Depois de proclamarem a criação de um Estado islâmico em um vasto território entre a Síria e o Iraque, extorquindo os que quiserem ‘proteção’, os jihadistas divulgaram uma lista de regras para moradores da província de Nínive, no noroeste iraquiano. O jornal The Washington Post reproduziu algumas delas: “todo muçulmano será bem tratado, a menos que esteja aliado com opressores ou ajude criminosos”; “qualquer pessoa que roube ou saqueie enfrentará amputações”; “rivais políticos ou armados não serão tolerados”; “policiais e militares podem se arrepender, mas quem insistir em apostasia será morto”; “a lei da sharia será implementada”; “sepulturas e santuários serão destruídos”; “as mulheres são informadas de que a estabilidade está no lar e, por isso, não devem sair sem necessidade. Elas devem estar cobertas com vestes islâmicas completas”. E ainda, um ‘conselho’: “seja feliz por viver em uma terra islâmica”.
A força mais incivilizada em ação no Oriente Médio usa a violência chocante também como apelo para recrutar radicais islâmicos ao redor do mundo. No Instagram, um jihadista britânico escreve, abaixo de uma foto em que um homem aparece ao lado de várias cabeças decepadas e um esqueleto falso: “Nosso Irmão Abu B do Isis posa com seus dois troféus depois da operação de ontem. O esqueleto não é real”.

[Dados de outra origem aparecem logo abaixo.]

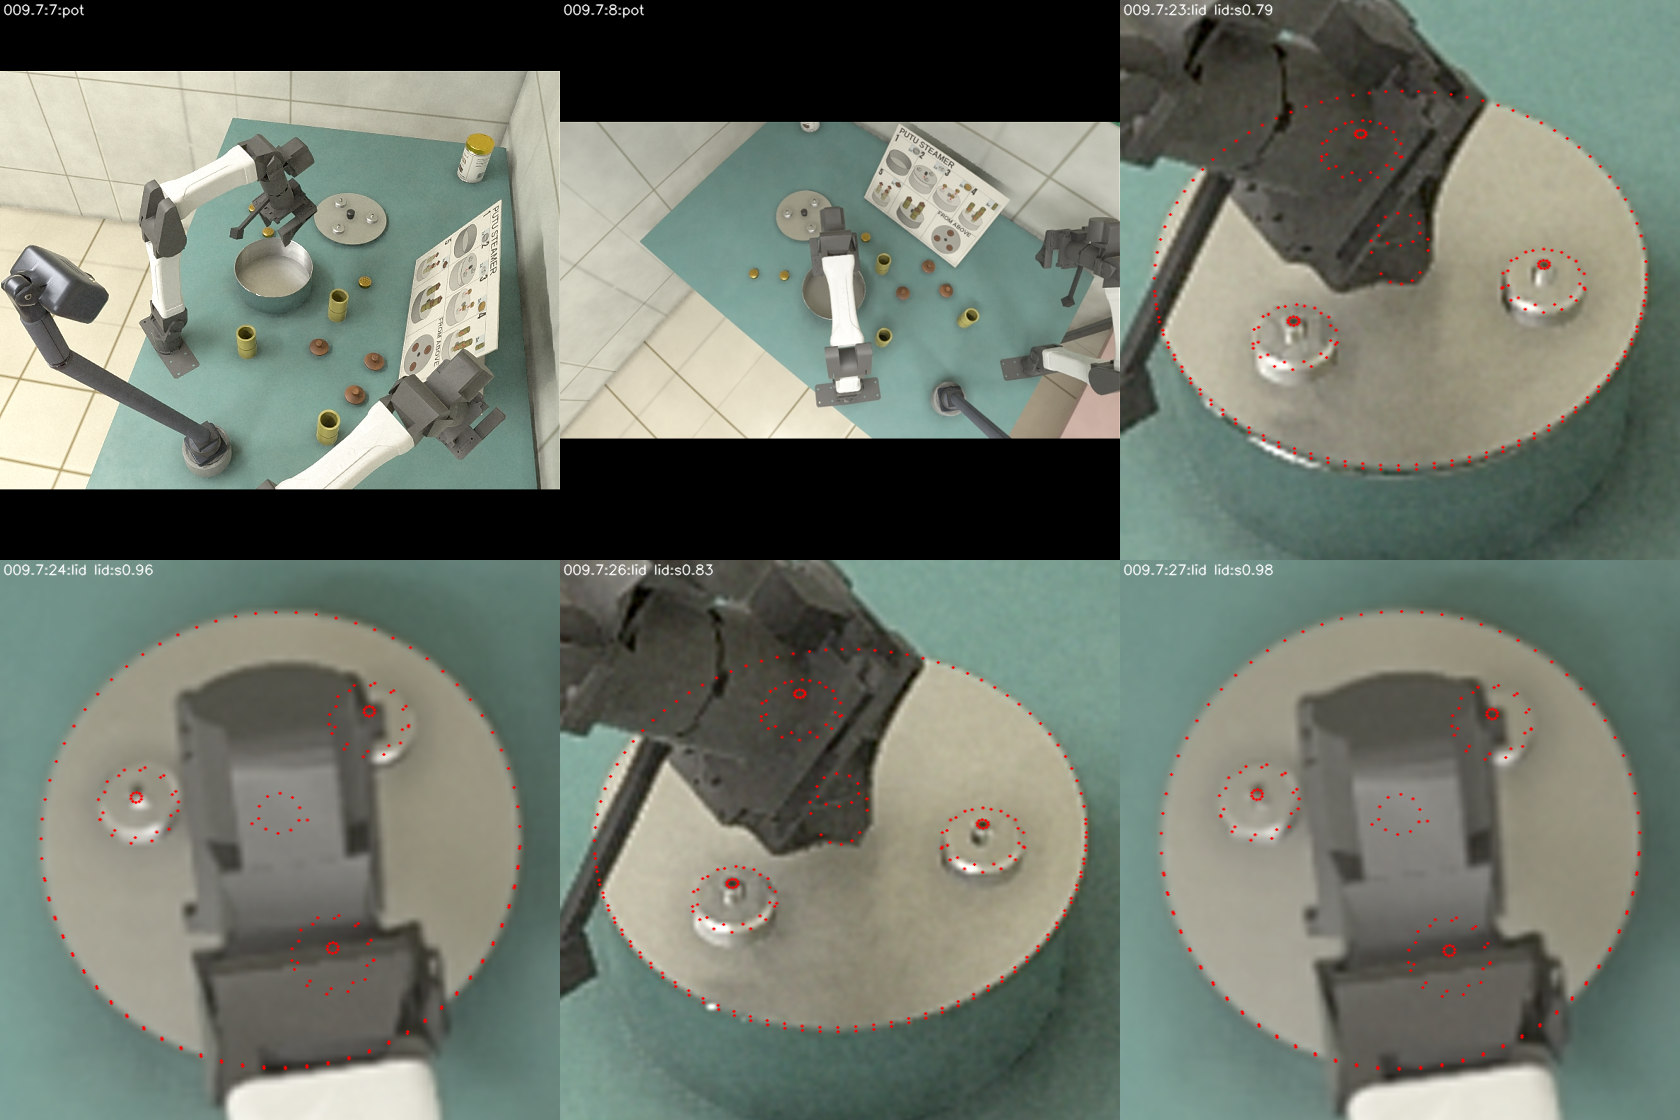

A maioria dos recrutados são jovens. E uma nova geração de jihadistas está sendo preparada. A revista Vice divulgou um vídeo em sua página na internet no qual uma criança belga diz ser do Estado Islâmico e afirma que não quer voltar para a Bélgica porque lá há “infiéis que matam muçulmanos”. Ele fala de maneira relutante, ao lado do pai, membro do EIIL. “O que você quer ser, um jihadista ou executar uma operação suicida?”, pergunta o pai. “Jihadista”, responde o menino.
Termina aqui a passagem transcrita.